Потрясла меня в юную бытность картина «Христос в пустыне», Крамского либо? — ошибаюсь, так простите, я уж забыла всё общекультурное давно, легко, и без сожалений.
Картина в Третьяковке — мама в своё время немало сил приложила, чтобы образовать из меня, природно-биологического дикаря, в рамках цивилизации что-то соответствующее природным же моим данным. Вывозила в Москву, чтобы я узрела достижения человечества.
И вот — стоим мы с мамой перед этой Пустыней чуть не в стену моей комнаты размером. Серый цвет, охристо-скудный свет. Христос — вполне нормальный, сильный, людской. Только необходимое в нём, ничего сверх потребного — ни красоты физической лишней, ни национальности какой бы то ни было — крепкий, умный человече, сухой, жилистый, много пахавший крестьянин; лицо собранное, уставшее, спокойное. Сидит, в удобную мешковину облаченный на диком камне родственным валуном. Размышляет что-нибудь «умом Россию не измерить…»
Мне лет шестнадцать-семнадцать, религиозных потребностей нет, мистические были всегда, но это врожденное, потому ничему ни такому, ни этакому значения не придается.
Смотрю-вхожу, не могу понять:
— Мама, почему ж — «в пустыне»?
— ??
— Ну какая же это пустыня, мама! Седые травы да горизонт. Обычная осенняя загородная плешь. Пустыня-то — где?
Мама смотрит. На меня, на картину. Начинает тихо смеяться.

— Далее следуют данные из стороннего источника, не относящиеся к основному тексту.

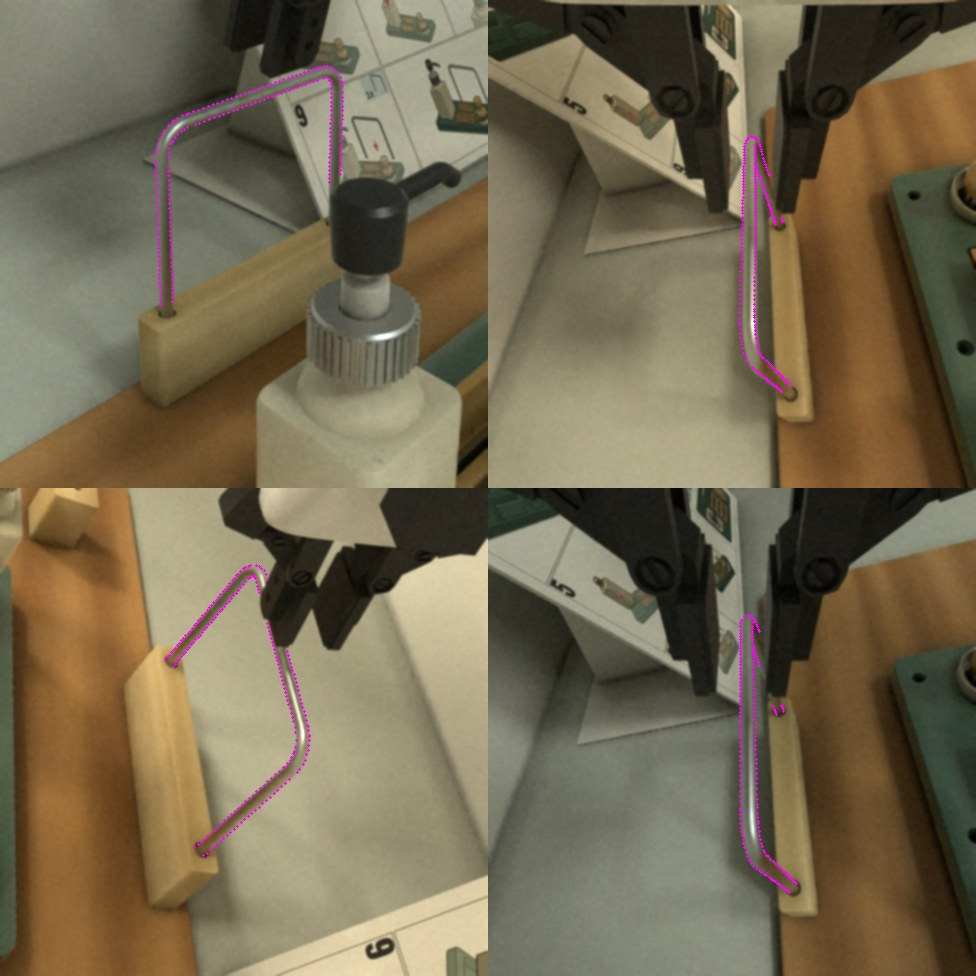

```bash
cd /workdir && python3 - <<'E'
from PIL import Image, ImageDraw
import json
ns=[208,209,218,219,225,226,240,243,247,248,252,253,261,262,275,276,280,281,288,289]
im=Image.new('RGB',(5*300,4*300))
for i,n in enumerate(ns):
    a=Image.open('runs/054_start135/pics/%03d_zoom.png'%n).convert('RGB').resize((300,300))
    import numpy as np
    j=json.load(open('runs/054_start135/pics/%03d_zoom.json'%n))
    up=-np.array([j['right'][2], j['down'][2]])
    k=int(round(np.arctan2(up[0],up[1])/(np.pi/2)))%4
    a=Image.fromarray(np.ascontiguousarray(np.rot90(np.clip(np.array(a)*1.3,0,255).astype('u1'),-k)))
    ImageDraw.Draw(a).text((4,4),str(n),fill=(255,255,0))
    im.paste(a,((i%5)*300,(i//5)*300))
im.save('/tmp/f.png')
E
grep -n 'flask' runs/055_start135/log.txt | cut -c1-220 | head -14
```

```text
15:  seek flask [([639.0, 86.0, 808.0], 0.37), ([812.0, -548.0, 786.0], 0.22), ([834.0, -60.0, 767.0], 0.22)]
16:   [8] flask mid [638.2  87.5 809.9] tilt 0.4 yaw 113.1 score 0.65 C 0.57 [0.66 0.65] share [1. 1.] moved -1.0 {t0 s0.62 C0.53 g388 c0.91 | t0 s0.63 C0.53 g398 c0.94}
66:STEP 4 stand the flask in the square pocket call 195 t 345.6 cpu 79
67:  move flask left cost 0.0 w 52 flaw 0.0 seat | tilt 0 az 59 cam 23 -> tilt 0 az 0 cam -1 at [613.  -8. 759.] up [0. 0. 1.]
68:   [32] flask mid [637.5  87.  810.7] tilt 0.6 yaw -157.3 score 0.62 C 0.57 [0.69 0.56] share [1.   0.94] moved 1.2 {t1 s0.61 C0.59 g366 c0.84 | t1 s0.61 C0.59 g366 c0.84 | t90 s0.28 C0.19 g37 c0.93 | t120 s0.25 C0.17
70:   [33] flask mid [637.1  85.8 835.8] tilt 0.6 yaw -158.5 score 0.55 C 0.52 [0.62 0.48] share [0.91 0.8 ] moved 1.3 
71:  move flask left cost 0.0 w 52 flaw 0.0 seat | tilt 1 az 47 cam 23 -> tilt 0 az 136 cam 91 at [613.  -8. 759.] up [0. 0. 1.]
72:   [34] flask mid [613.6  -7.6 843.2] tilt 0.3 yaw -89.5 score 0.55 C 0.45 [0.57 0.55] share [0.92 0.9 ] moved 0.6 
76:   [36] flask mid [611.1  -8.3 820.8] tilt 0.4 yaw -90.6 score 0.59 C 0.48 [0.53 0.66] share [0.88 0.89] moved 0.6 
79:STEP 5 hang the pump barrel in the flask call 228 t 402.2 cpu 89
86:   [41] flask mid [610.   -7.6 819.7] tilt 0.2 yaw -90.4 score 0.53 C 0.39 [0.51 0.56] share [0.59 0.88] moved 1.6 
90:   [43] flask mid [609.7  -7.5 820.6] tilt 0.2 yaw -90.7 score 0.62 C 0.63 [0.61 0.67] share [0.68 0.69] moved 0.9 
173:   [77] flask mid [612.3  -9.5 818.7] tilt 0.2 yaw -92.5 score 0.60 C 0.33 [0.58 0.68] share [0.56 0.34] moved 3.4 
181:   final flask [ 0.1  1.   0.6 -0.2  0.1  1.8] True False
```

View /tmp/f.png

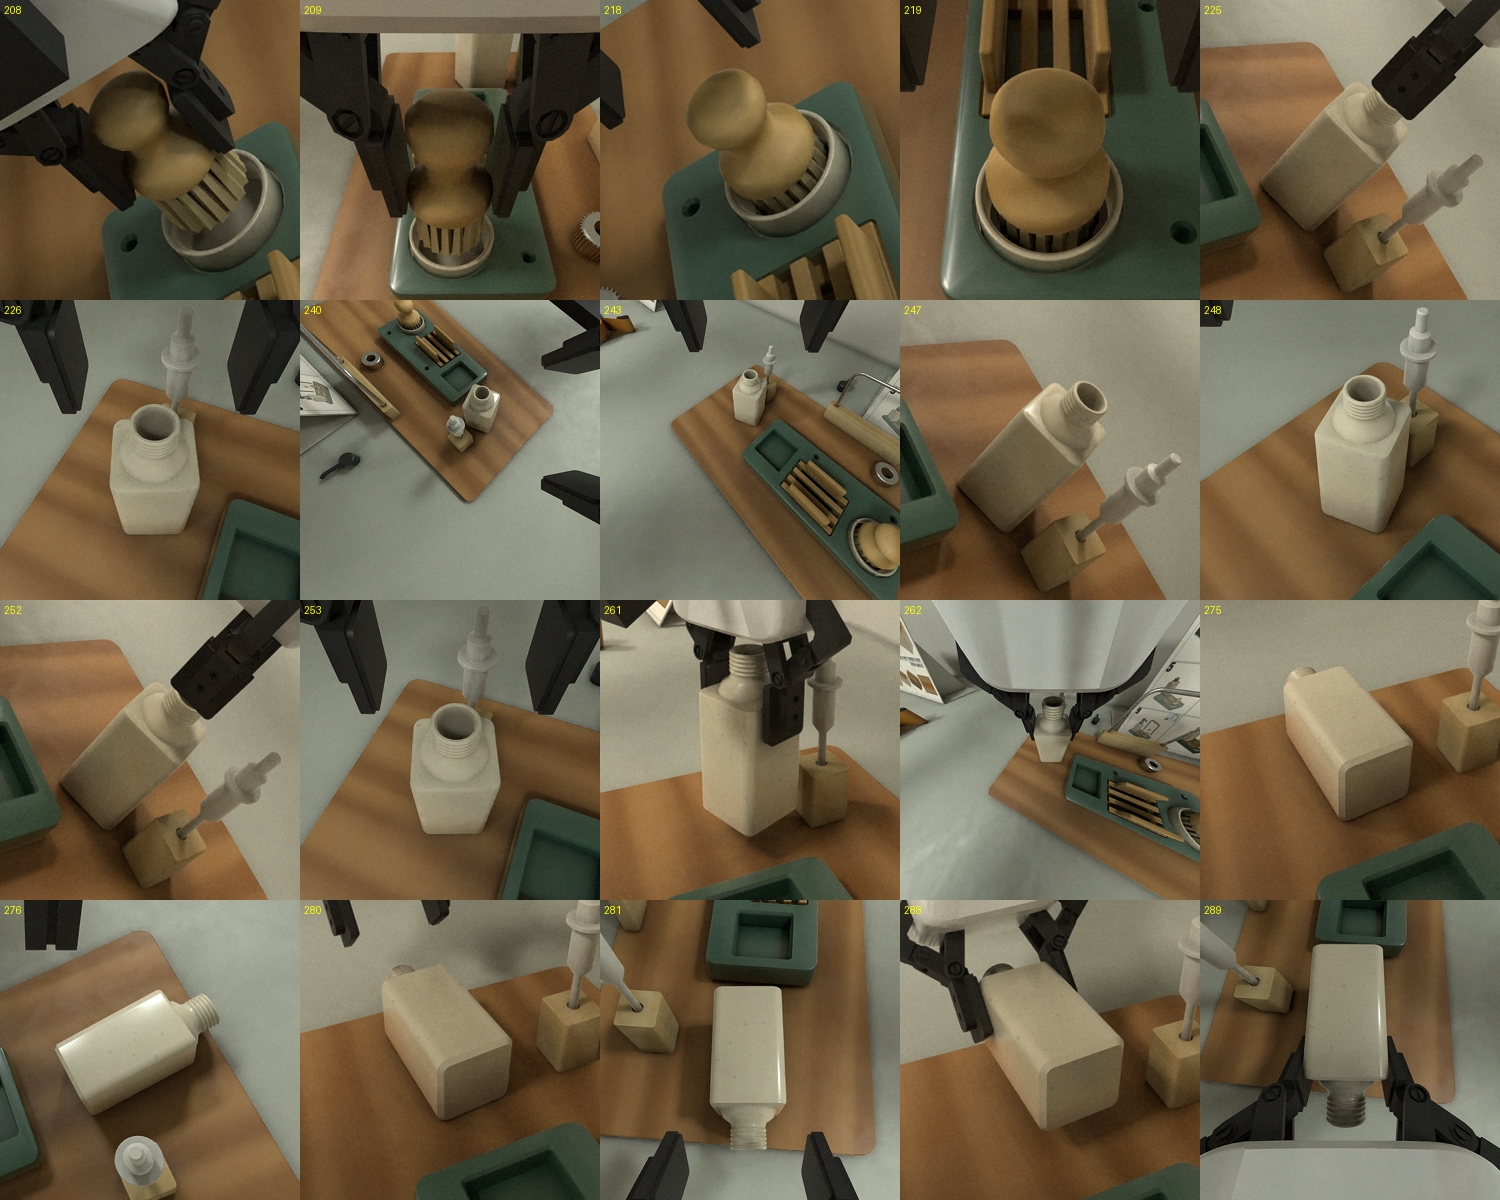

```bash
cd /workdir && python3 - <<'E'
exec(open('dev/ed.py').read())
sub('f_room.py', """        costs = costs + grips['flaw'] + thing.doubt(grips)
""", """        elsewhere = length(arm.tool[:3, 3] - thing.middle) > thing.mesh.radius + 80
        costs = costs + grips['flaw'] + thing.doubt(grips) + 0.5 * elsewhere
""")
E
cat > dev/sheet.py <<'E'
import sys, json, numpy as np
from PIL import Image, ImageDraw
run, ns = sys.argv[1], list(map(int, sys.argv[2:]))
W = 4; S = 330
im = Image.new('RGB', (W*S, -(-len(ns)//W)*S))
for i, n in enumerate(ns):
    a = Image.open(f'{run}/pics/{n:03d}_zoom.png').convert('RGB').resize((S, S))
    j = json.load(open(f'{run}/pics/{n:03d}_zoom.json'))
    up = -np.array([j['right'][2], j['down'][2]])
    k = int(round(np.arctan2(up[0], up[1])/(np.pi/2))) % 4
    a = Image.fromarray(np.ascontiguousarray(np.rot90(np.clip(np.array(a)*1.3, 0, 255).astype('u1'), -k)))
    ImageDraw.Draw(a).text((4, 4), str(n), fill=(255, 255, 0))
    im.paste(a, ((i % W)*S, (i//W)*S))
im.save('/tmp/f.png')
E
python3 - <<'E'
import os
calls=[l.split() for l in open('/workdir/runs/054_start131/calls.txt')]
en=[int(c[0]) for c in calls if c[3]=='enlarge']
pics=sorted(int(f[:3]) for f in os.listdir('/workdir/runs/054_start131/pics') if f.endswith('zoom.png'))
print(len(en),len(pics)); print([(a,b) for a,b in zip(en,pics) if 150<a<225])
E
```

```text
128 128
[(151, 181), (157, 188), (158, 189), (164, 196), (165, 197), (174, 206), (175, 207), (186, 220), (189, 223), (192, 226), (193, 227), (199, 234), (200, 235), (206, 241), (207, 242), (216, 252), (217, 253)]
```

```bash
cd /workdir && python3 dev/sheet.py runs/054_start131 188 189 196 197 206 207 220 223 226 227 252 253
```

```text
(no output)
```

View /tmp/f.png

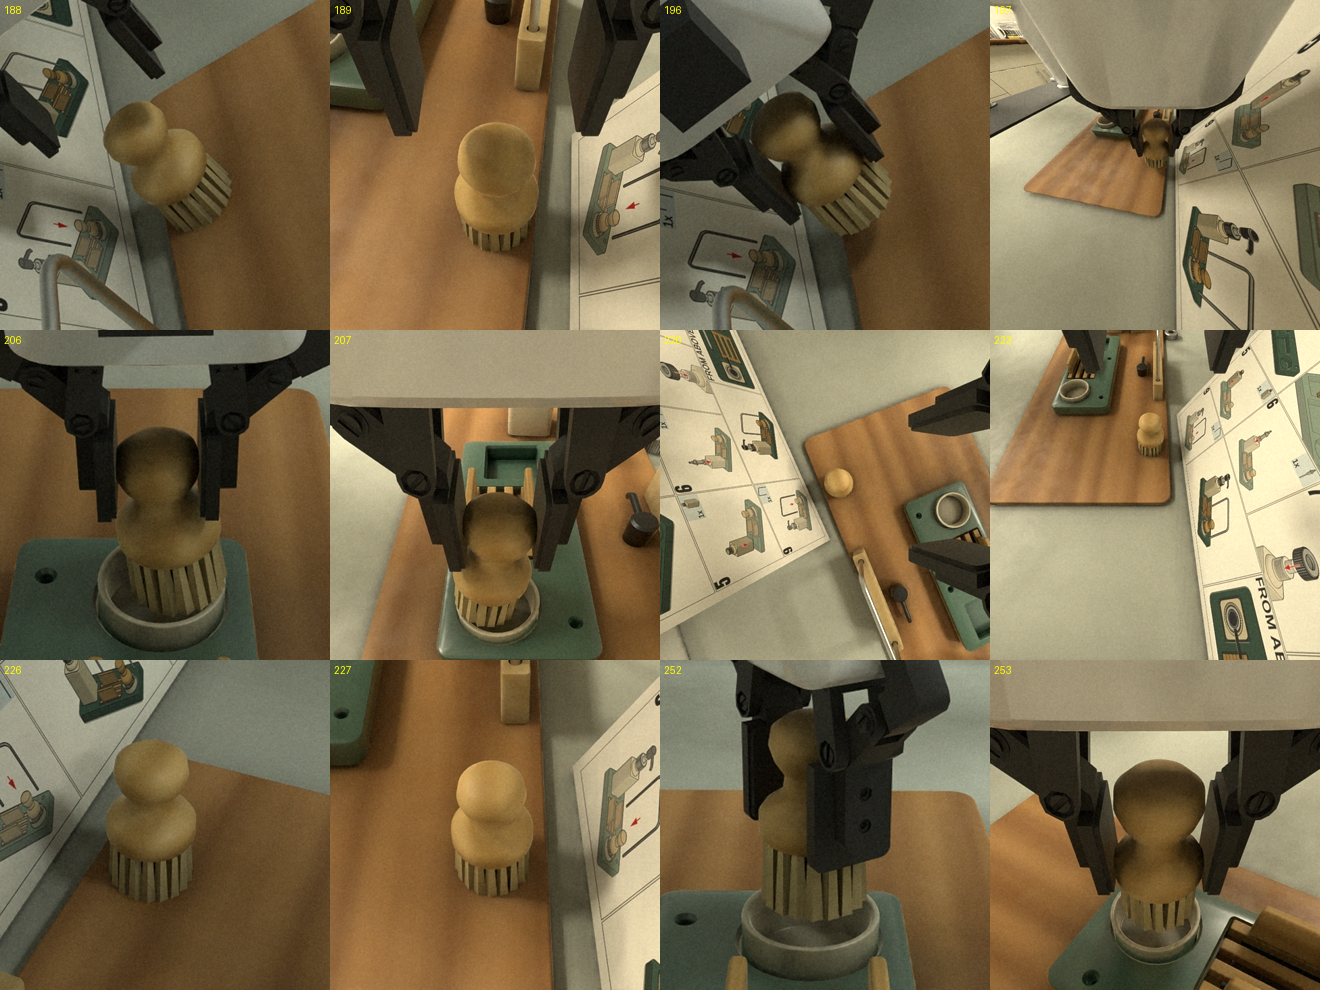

— А что, по-твоему, «пустыня», Таня? Барханы, дюны и миражи?
— Да!
— Вот это и есть пустыня.
…Русский художник и не мог ее увидеть иначе. И был прав. Что поняла я аж тридцать с лишком лет спустя.
…А с каких бы, думаю вот, щей так врезалась в память картина? Мне тогдашней?
…А вот с таких — знаем мы. Всё мы про себя знаем.
«Материалистов» нет и не было в живом роду на земле.
Не только роду человеческом — во всякой твари.
* * *
После Челябинска — Вологда.
После Челябинска я полагала, что долго ничем не впечатлюсь — ошиблась. Тихий даунизм и еще более тихое глубинное пьянство — душевнобольных много. Они — тогда — были мне, только-только сменившей среду обитания, очень видны.